Low-grade glioma was also considered the most likely diagnosis in all cases, based on the consistent pattern of T1 hypointense, T2 and T2 fluid-attenuated inversion recovery hyperintense, and non-enhancing pattern of the lesions. Therefore, as in our case, in which the informed consent to the biopsy was denied, a “watchful waiting” management could be supported by the radiologic features consisting with a low-grade glial lesion and the absence of neurological deficits [37]. The interpretation of contrast enhancement is still debated [38]: in non-cerebellar gliomas, fluctuation of contrast enhancement during follow-up seemed to have no correlation with disease progression in absence of tumor size changes.

Biological mechanisms which induce spontaneous regression may only be speculated [39]. Several authors [40] hypothesize that indolent course and spontaneous regression of the lesion, predominantly in NF1 subset, could be related to a role of neurofibromin in down-regulation of RASA oncoprotein expression, that imply a decreased potentiality of cell proliferation. Furthermore, in patients ongoing biopsy or incomplete removal, it has been suggested that surgical intervention discloses previously protected antigens allowing a better recognition by the host’s immune system [41]. Moreover, surgical procedures seem to influence the growth attitude of the lesion by inducing vascular changes in the microenvironment and consequently leading tumor regression and reactive gliosis [42]. The expression of the apoptosis-related genes in the tumor [43], defined by well-know biologic markers as Apoptag, may also represent a contributing mechanism in the spontaneous involution.

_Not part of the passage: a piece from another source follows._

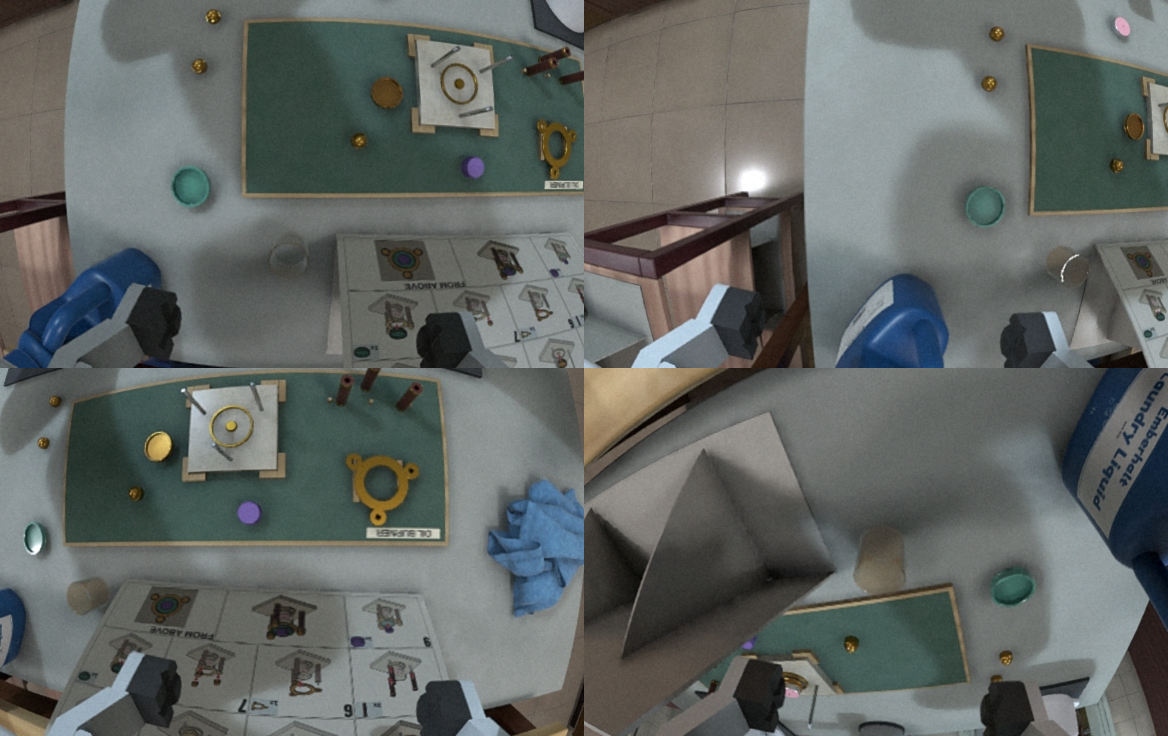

In conclusion, congenital cystic eye should be suspected in infants with an unrecognizable ocular globe. We present the first report of a low-grade lesion of suspected glial origin in the cerebellum, with unusual biological behavioral, disclosed in association with congenital cystic eye. Currently, we have no convincing explanation, supported by “ad hoc” literature and documentation of larger series, to explain the link between these two clinical entities; so it seems to be an accidental but very interesting association, in which two rare conditions are overlapped. We could also confirm that the well-known practice of early brain MRI in children with ocular malformations is very useful, in order to investigate the possible association with other intracranial alterations, also of non-malformative origin. This case presentation also highlights the radiologic features of the accidentally disclosed intracranial lesions that could justify a wait-and-see policy. Long-term follow-up is required to closely survey the tumor growth rate; in case of enhancement modifications, increase of size and/or edema appearance, biopsy and resection are then considered.